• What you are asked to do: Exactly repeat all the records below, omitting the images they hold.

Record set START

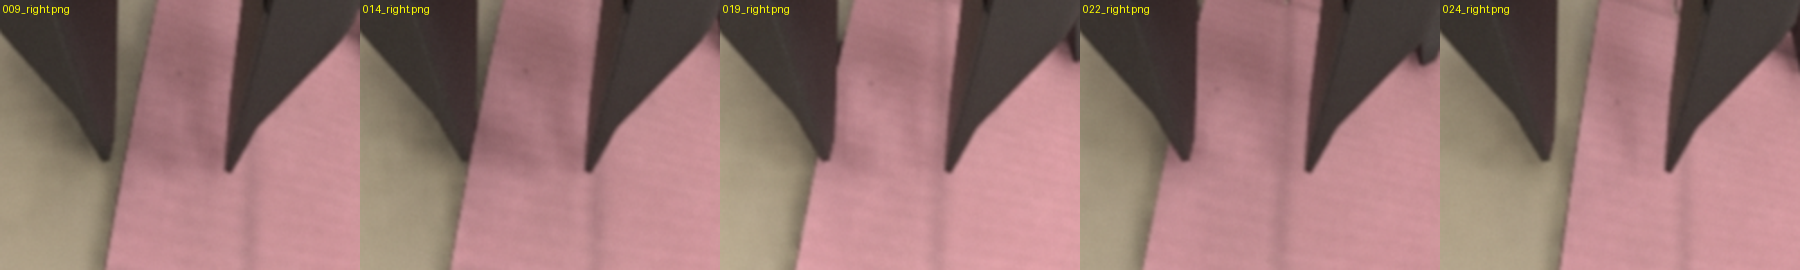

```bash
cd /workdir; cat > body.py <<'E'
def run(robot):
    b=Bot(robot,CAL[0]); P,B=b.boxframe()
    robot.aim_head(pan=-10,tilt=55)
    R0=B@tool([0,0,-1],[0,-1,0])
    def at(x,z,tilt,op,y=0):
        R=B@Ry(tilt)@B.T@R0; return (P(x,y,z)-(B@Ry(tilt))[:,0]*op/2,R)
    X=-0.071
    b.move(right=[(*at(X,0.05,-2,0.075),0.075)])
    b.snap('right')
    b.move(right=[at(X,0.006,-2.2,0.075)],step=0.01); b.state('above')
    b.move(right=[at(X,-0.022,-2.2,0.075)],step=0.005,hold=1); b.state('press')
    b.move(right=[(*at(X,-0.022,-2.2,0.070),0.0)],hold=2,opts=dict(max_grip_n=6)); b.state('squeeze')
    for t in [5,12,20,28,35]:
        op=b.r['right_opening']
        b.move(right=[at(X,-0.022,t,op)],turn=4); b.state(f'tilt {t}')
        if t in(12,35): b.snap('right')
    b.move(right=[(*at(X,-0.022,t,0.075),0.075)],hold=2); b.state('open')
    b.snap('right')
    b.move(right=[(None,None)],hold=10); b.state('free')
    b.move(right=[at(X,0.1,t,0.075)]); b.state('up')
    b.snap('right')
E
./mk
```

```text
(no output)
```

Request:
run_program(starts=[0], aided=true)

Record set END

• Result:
```bash
cd /workdir; cat > body.py <<'E'
def run(robot):
    b=Bot(robot,CAL[0]); P,B=b.boxframe()
    robot.aim_head(pan=-10,tilt=55)
    R0=B@tool([0,0,-1],[0,-1,0])
    def at(x,z,tilt,op,y=0):
        R=B@Ry(tilt)@B.T@R0; return (P(x,y,z)-(B@Ry(tilt))[:,0]*op/2,R)
    X=-0.071
    b.move(right=[(*at(X,0.05,-2,0.075),0.075)])
    b.snap('right')
    b.move(right=[at(X,0.006,-2.2,0.075)],step=0.01); b.state('above')
    b.move(right=[at(X,-0.022,-2.2,0.075)],step=0.005,hold=1); b.state('press')
    b.move(right=[(*at(X,-0.022,-2.2,0.070),0.0)],hold=2,opts=dict(max_grip_n=6)); b.state('squeeze')
    for t in [5,12,20,28,35]:
        op=b.r['right_opening']
        b.move(right=[at(X,-0.022,t,op)],turn=4); b.state(f'tilt {t}')
        if t in(12,35): b.snap('right')
    b.move(right=[(*at(X,-0.022,t,0.075),0.075)],hold=2); b.state('open')
    b.snap('right')
    b.move(right=[(None,None)],hold=10); b.state('free')
    b.move(right=[at(X,0.1,t,0.075)]); b.state('up')
    b.snap('right')
E
./mk
```

```text
(no output)
```

Request:
run_program(starts=[0], aided=true)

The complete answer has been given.